The Significance: Stability Over Spectacle
While an annual return of around 2% might not sound flashy, the real triumph here is the extremely low MaxDD and high stability. For traders looking for consistent income, or aiming to pass prop firm evaluations, this kind of performance is gold. Many prop firms have strict drawdown limits (often -10%), and this portfolio provided a significant safety margin against hitting those limits. The fact that “DD reduction through diversification of uncorrelated edges” is a genuine, robust benefit is particularly important. It suggests this isn’t just a lucky outcome from historical data (selection bias), but a fundamental advantage of this approach.
What I Learned & Next Steps
Key Takeaways
The biggest lesson from this experiment is crystal clear: You don’t need a single, super-strong trading edge to succeed. Instead, the most realistic and reliable path to consistent withdrawals, especially when working with prop firms, is to combine multiple uncorrelated “weak” edges. Each individual strategy might only offer a small advantage, but when bundled together, their diversified nature dramatically reduces overall risk and smooths out returns.

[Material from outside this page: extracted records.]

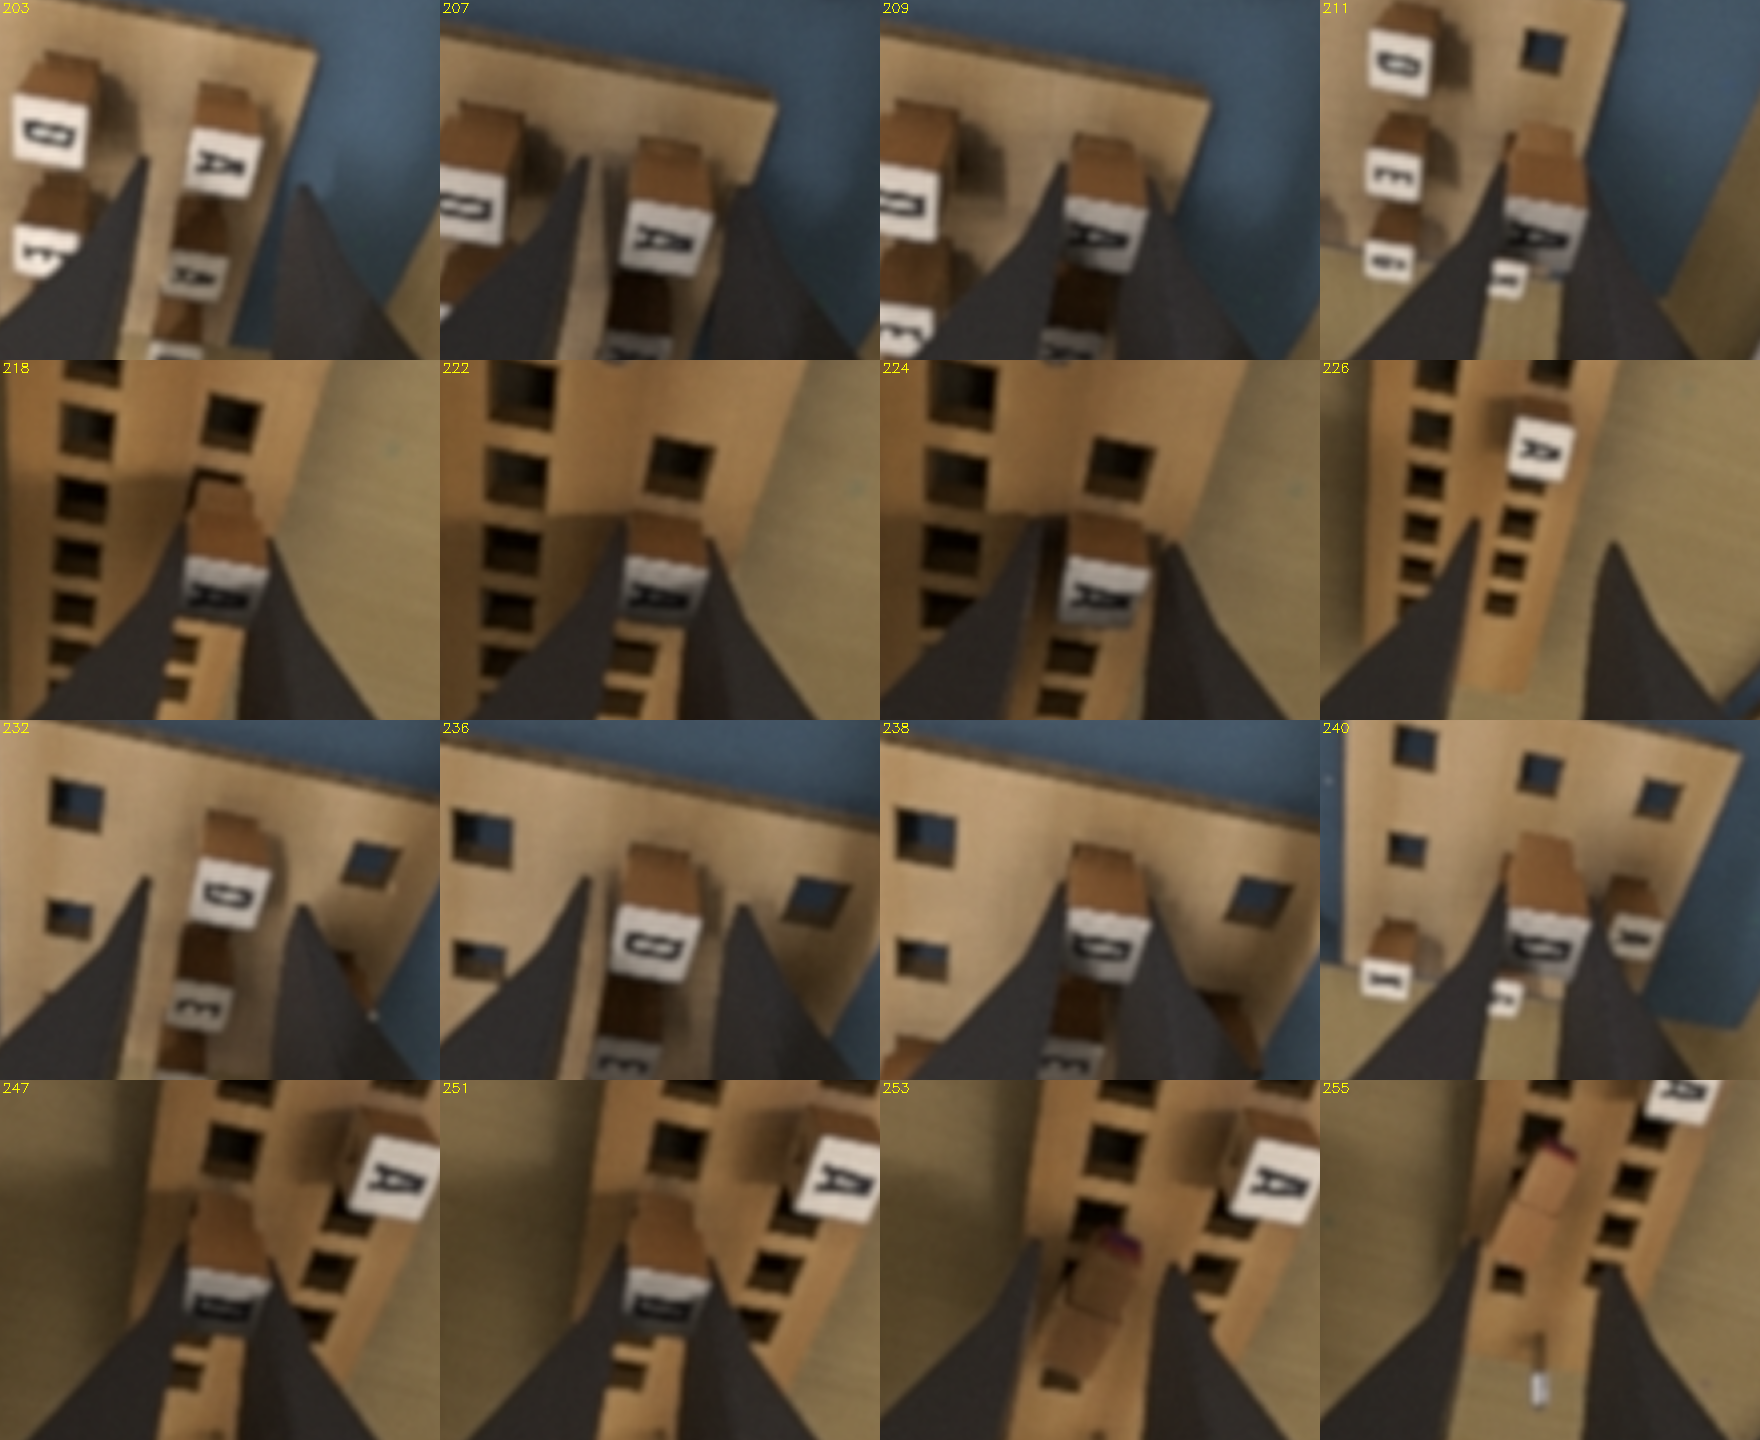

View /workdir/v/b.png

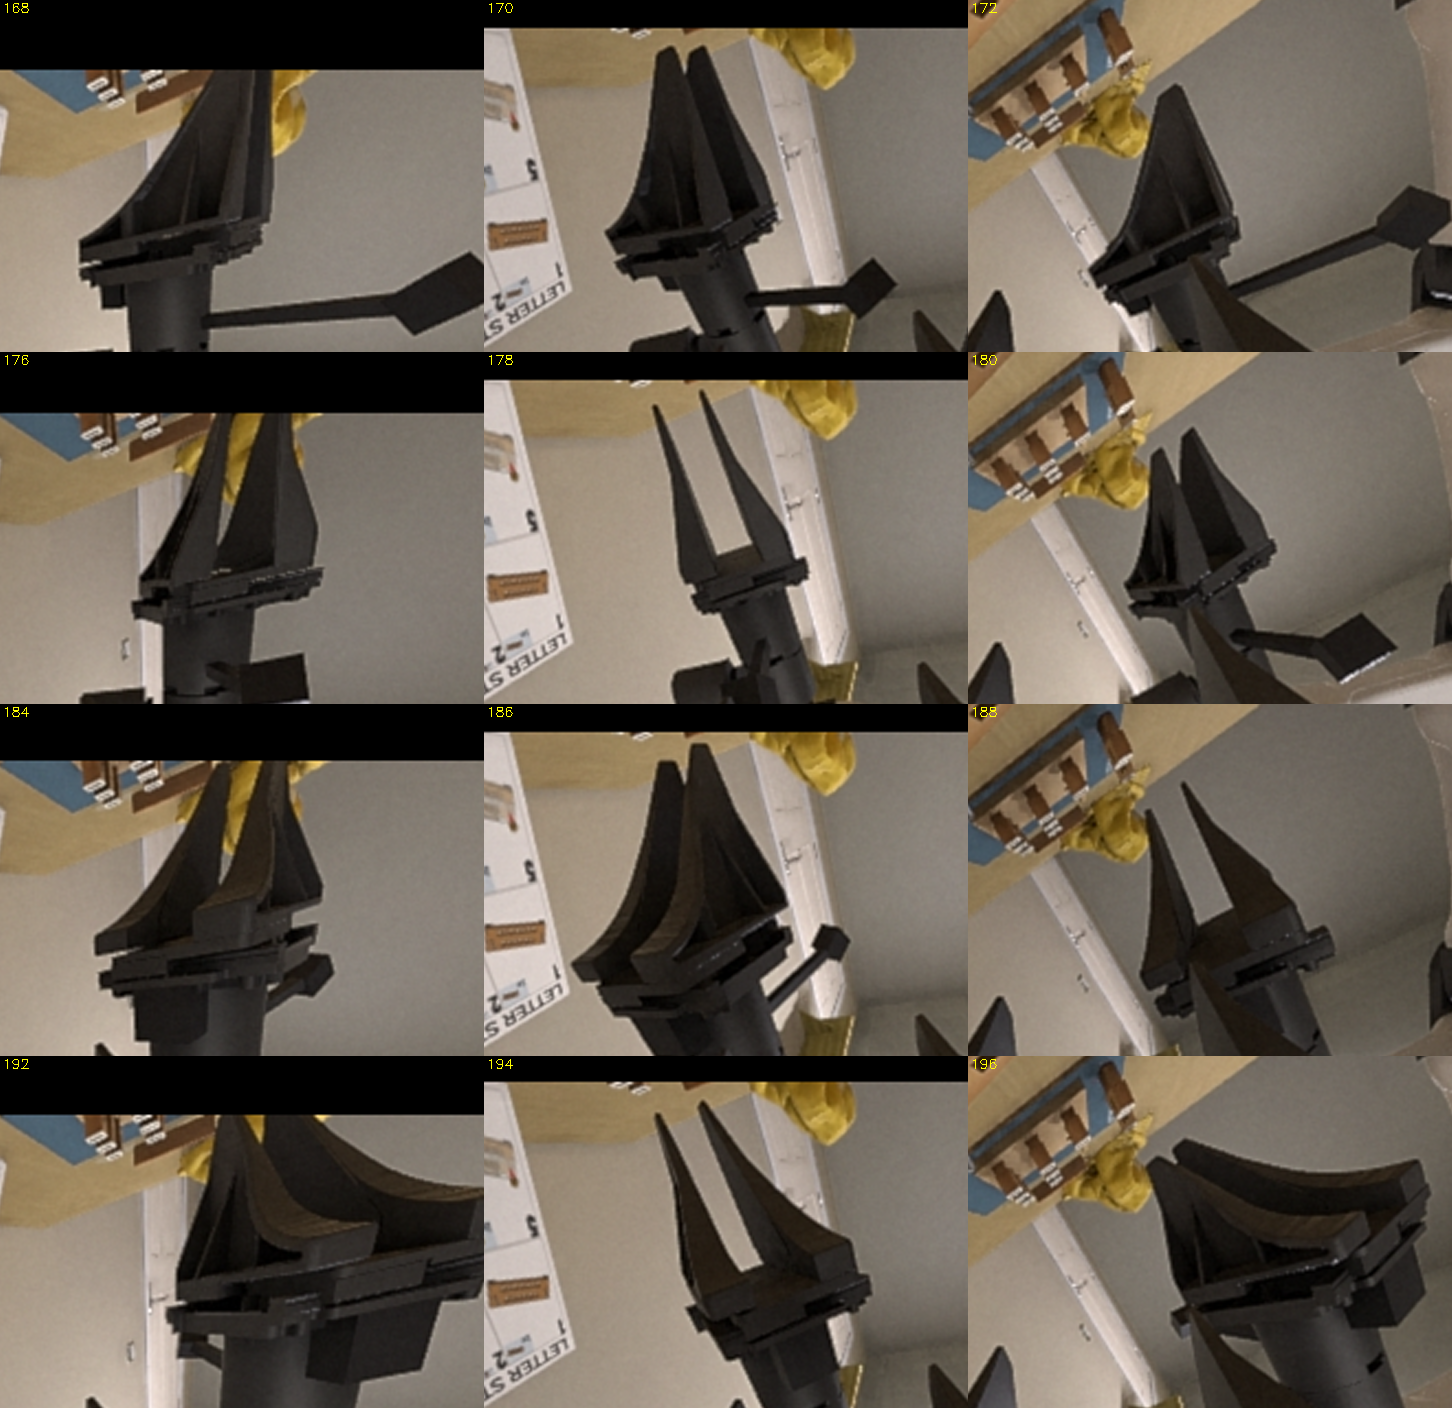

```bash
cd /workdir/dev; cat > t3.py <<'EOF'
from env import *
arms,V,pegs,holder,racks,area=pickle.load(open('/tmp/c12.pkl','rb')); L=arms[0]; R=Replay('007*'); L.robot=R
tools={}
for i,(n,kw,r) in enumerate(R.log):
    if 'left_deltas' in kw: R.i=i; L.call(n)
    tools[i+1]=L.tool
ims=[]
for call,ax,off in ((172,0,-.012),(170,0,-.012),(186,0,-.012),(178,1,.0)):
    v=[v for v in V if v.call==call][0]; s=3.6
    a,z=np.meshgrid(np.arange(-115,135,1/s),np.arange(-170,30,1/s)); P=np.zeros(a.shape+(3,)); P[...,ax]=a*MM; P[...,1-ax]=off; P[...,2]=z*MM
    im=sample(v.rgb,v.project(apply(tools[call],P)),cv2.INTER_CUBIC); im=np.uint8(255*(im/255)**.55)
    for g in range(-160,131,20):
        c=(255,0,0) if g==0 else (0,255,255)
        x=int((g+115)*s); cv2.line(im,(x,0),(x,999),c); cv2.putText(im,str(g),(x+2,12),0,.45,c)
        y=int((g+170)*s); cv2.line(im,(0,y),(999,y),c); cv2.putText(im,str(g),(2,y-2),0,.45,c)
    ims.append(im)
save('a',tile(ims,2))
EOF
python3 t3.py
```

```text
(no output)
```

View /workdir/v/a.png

Future Challenges & Optimizations
This successful initial test opens up some exciting avenues for further development:
- Optimizing Returns vs. Risk: The returns are modest, but the low drawdown gives us room to play! The next step is to carefully optimize the risk sizing (how much capital each trade risks) to try and reach a target return of +8% faster, while still maintaining that fantastic low drawdown. This involves balancing growth speed with the probability of passing prop firm challenges (Monte Carlo pass probability analysis will be key here).
- M1 Intraday Validation: I want to test this portfolio on even finer data – M1 (1-minute) intraday validation. This means running the EAs on 1-minute charts during the trading day, which can reveal different dynamics due to tighter spreads, higher frequency, and potential slippage.
- Forward Testing for Robustness: To truly confirm the system’s robustness and ensure it’s not just a product of selection bias, the ultimate test is forward testing (Out-of-Sample). This means running the EAs live or on new, unseen market data, including how the components themselves are selected. This is the real-world acid test! It’s an exciting journey, and this research confirms that consistency and intelligent risk management, driven by diversification, are powerful tools in algorithmic trading.